"Możesz mi to wysłać?"

Translation:Can you send me this?

February 25, 2016

18 Comments


https://www.duolingo.com/amuszy8622

I think that the translation should be: Can you send this for me? not to me...........

February 25, 2016

https://www.duolingo.com/Vengir

Actually, the sentence is a little ambiguous. It can mean what immery wrote, but also that one person asks another to send something elsewhere (and it's assumed that that other person somehow already knows where it should go).

February 25, 2016

https://www.duolingo.com/Emwue

Yeah, I would actually default to this meaning - if I would ask someone to send something to me, I would use "Możesz mi to przesłać?" instead.

(and no, I have no idea why, but that is what I would use ;-) )

February 26, 2016

https://www.duolingo.com/immery

while I am not certain about English preposition, the sentence in Polish means that the person who is asked will send something and a person speaking will receive it.

February 25, 2016

https://www.duolingo.com/va-diim

Shouldn't "...send this for me" be "...to wysłać dla mnie" or something to that effect?

Also wysłać would probably mean "Can you send this out to me?"

October 26, 2016

https://www.duolingo.com/Vengir

„Dla mnie” can work, but above is good, too. Usually it will be clear in context.

„Wysłać” is what one might call a generic perfective aspect of „słać”. You can also have other perfective verbs created from „słać”. If by "sent out" you mean sending massively to many recipients, then „rozesłać” is the word.

October 27, 2016

https://www.duolingo.com/va-diim

No, I was using Russian as a guide. We have both wyslat' and razoslat' in Russian. Poslat' is the perfective "to send." Wyslat' is to send something off to somewhere. Razoslat' is the same meaning as Polish rozeslać.

October 27, 2016

https://www.duolingo.com/Vengir

In case of messages, in Polish „posłać” and „wysłać” are synonyms. There are specific situations where they are really distinct:

If you send a signal, radio for example, you do it with „wysłać”.

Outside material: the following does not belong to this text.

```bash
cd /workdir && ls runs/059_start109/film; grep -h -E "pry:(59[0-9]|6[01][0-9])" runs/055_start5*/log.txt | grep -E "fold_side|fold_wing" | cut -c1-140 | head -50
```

If you "send" something by shooting/throwing/kicking (like an arrow to the target) you use „posłać”.

October 27, 2016

https://www.duolingo.com/va-diim

The similarities are interesting. Poslat' means to send something, in the perfective aspect, but not necessarily with any urgency. Wyslat' means to send out from somewhere, to "get it out of here/there," implying a sense of urgency at least in the item's leaving the place of origin if not in its arrival at the destination.

October 27, 2016

https://www.duolingo.com/george674494

the message tells me I am writing in english. Unfortunately I don't have the Polish alphabet on my ipad , but for some stupid reason when I use my laptop the extra Polish letters appear on the screen when doing an exercise. Means I have to get out of my bed and walk downstairs .Duolingo will have to wait

January 16, 2018

https://www.duolingo.com/Vengir

An even better idea is to download a Polish keyboard for your iPad.

I don't have any idea how it works on iOS specifically, but on Android you can find such option somewhere in the system settings or keyboard app settings. Then you are able to switch between the two.

In order to type a Polish letter, you hold your finger on the base letter. The tiny window will then pop up, giving you a choice of special letters.

January 16, 2018

https://www.duolingo.com/BaltoSlavic

Mi or mnie when do i use one instead of the other

January 25, 2018

https://www.duolingo.com/Jellei

"mnie" is the emphasized form, so for example "Wyślij to mnie, a nie jemu!"

"mi" is the neutral and common one.

"Mnie" should be at the beginning of the sentence, but people often make mistakes here. Ha, even I do that personally...

January 26, 2018

https://www.duolingo.com/Walkinthedog

This sentence ends with wysla, the c is silent, clipped

March 18, 2019

https://www.duolingo.com/alik1989

I can hear it clearly

March 18, 2019

https://www.duolingo.com/va-diim

I hear the Ć just fine

March 18, 2019

https://www.duolingo.com/JPHQRO

There was a Polish to English version of this exercise that didn't allow me to comment. I got it wrong for using "to mi". I'm wondering if there's a specific rule relating to that word order. Direct objects before indirect objects, maybe?

April 7, 2019

https://www.duolingo.com/Jellei

"mi to" sounds better to me, but I also wouldn't bat an eye if I heard "to mi", sounds perfectly fine. But both versions are already accepted. Perhaps you had a typo somewhere and the algorithm corrected you to the main answer, which has "mi to".